If your headaches tend to build during or after long stretches of screen use, the fix is straightforward: take a break every 20 minutes, look at something far away for 20 seconds, and make sure your screen is at arm’s length with the top of the display at or slightly below eye level. Adjusting screen brightness to match the ambient light in the room also helps.

Food and Chemical Triggers

Certain foods contain chemicals that can activate pathways in the brain leading to blood vessel widening, inflammation, or shifts in brain signaling. Cured and processed meats like hot dogs, bacon, and deli meat contain nitrates and nitrites, preservatives that dilate blood vessels and trigger headaches in sensitive people. Aged cheeses, fermented foods, and red wine contain a compound called tyramine that can have similar effects. Alcohol more broadly is a trigger, partly through dehydration and partly through its direct effects on blood vessels.

Not everyone is sensitive to the same foods. If you suspect dietary triggers, keeping a food diary alongside a headache log for a few weeks can help you identify patterns specific to you.

When Frequent Headaches Signal Something Else

The vast majority of recurring headaches are not dangerous. But certain features suggest that a headache may be caused by an underlying medical condition rather than being a primary headache disorder.

  • Sudden, explosive onset. A headache that reaches maximum intensity within seconds, sometimes called a thunderclap headache, can indicate a vascular problem like an aneurysm. This warrants immediate emergency evaluation.
  • New headaches after age 50. A person who has never had frequent headaches and develops them for the first time after 50 is more likely to have a secondary cause.
  • Neurological symptoms. New weakness in an arm or leg, unusual numbness, or vision changes alongside a headache are not typical of tension headaches or migraines (with the exception of migraine aura, which follows a predictable pattern).
  • Fever, night sweats, or weight loss. These systemic symptoms alongside new headaches suggest an infection, inflammation, or other medical process.
  • Headaches that change with position. Pain that gets significantly better or worse when you stand up, lie down, or strain (coughing, bearing down) can point to a pressure issue inside the skull.
  • Steady worsening over weeks. Primary headaches tend to fluctuate. A headache pattern that is clearly and progressively getting worse over time is more concerning.

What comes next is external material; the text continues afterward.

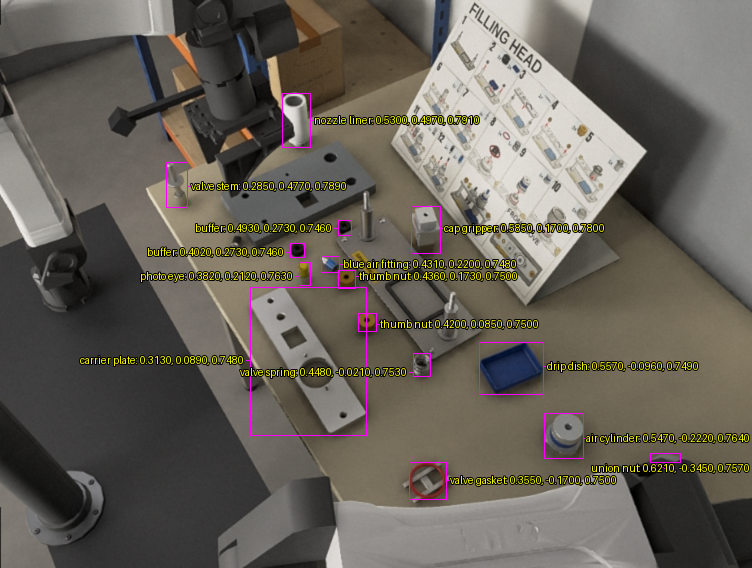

Very high blood pressure can also cause severe headaches. This typically happens during a hypertensive crisis, when blood pressure reaches 180/120 or higher. At that level, headache is just one of several symptoms and the situation requires urgent medical attention.

For most people, frequent headaches come down to one or more manageable factors: stress, sleep, hydration, screen habits, hormones, or medication overuse. Tracking your headaches for a few weeks, noting when they happen, what you ate, how you slept, and what you were doing, often reveals a pattern that points directly to the cause.